Quentin Dodd is a Wabash College network administrator by day but novelist in his free time. His off-beat books Beatnit Rutabas From Beyond the Stars and The Princess of Neptune gained him recognition in the field of juvenile fiction.

His latest work “Zorg and Andy,” has been made into a film which was partially filmed on the Wabash College campus. The movie even features a few familiar Wabash faces.

Dodd’s big moment arrives Saturday in Shelbyville, Indiana, when the movie will make its world premiere. “Zorg and Andy” is just one film on the list on Tromadance Indiana which runs Friday through Sunday in Shelbyville’s historic Strand Theatre.

Admission is free and no fees were charged to the filmmakers to participate in the festival.

“Zorg and Andy” will screen at 12:36 p.m. Saturday. The theatre is at 215 South Harrison St., Shelbyville.
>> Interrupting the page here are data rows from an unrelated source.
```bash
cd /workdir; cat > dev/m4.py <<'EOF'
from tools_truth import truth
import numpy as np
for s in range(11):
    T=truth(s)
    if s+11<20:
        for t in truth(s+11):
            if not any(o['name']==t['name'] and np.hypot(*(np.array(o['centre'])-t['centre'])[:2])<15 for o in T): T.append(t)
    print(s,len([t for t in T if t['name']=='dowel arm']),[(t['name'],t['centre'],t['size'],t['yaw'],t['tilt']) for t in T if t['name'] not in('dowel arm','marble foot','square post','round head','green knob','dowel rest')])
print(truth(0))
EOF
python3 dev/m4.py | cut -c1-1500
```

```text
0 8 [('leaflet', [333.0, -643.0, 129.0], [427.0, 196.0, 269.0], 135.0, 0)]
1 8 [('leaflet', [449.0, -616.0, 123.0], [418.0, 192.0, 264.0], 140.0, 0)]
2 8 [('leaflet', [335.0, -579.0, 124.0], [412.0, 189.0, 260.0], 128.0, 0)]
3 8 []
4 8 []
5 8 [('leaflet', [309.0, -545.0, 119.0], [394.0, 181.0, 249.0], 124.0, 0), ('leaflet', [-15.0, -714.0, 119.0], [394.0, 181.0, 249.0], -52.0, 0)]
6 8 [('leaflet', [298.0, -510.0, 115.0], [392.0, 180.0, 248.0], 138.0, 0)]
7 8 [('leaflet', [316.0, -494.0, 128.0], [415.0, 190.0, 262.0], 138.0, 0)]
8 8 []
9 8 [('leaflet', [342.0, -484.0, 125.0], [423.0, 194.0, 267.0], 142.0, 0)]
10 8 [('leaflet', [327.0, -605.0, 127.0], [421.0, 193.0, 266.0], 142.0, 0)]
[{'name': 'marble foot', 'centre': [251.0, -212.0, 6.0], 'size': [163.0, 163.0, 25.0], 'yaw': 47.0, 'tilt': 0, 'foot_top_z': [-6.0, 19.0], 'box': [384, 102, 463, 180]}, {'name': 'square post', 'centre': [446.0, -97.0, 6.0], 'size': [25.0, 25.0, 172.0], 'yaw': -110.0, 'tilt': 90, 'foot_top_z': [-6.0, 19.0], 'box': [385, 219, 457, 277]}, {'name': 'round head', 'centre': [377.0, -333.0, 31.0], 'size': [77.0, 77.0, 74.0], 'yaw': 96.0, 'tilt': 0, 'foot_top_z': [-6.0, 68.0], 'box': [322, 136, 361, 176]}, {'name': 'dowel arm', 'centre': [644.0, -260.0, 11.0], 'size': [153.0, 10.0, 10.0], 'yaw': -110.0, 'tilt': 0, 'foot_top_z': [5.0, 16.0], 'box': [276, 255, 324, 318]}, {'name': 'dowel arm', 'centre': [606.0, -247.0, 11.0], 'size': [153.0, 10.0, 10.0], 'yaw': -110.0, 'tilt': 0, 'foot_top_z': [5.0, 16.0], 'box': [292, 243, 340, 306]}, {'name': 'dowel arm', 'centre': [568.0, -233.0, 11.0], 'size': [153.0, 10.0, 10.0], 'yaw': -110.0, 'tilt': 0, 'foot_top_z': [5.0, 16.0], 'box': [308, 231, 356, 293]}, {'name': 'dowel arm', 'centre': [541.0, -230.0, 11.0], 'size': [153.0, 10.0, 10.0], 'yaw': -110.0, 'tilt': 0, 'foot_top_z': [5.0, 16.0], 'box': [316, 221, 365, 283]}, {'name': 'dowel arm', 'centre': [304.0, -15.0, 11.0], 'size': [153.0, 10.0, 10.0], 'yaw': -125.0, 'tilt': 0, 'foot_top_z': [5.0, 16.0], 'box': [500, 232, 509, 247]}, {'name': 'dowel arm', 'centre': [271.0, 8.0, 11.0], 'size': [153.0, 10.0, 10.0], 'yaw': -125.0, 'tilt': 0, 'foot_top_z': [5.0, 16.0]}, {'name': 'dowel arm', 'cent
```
“This was the first movie I've worked on in a production capacity, and it was surprising to see how much the story changes as it goes from words on paper to an actual film.” Dodd said. ”Everybody — the actors, the editor, the guy who made the props — puts their interpretation into it and we end up with something that we didn't quite expect. I mean that in a good way, though. It's the unpredictability that makes it exciting. And terrifying. But mostly exciting.”

The movie has a definite Wabash flavor with Trevor Fanning '00, Marco Noyola '96, and Nick
Kraynak in the cast. (Noyola was also the production designer.)

Guy Davis, the director, is a former Wabash employee. There were a number of Wabash students and employees as "background artists," too, including  Application Developer Mark Siegel and English Professor Tom Campbell as loincloth-wearing cultists!

“I'm very proud of the post-production work,” Dodd said. “Guy Davis, the director, spent a lot of time working on sound, color, and editing in post-production, and he did a great job. They're the kind of things that no one notices if they're done right, but they can cause a lot of problems if you don't take care of them. I'm still traumatized about losing some of our best jokes in the editing room, but that's the way it goes. A merciless editor is a movie's best friend.”

The film was shot, in part, at Wabash during Spring of 2006. Now that the film is about to be screened, Dodd is feeling the anticipation.

“I'll probably be a nervous wreck during the actual screening,” he admitted. “There's a good chance I'll spend most of the time looking around and thinking things like, ‘Is anybody laughing? Are they laughing in the right places? Are they laughing enough?’"

And if you can’t make it to Shelbyville Saturday afternoon, Dodd will have DVD copies for sale.

“We just got our first batch of DVDs from the DVD factory, so they should be available soon, both through the website and from the trunk of my car.”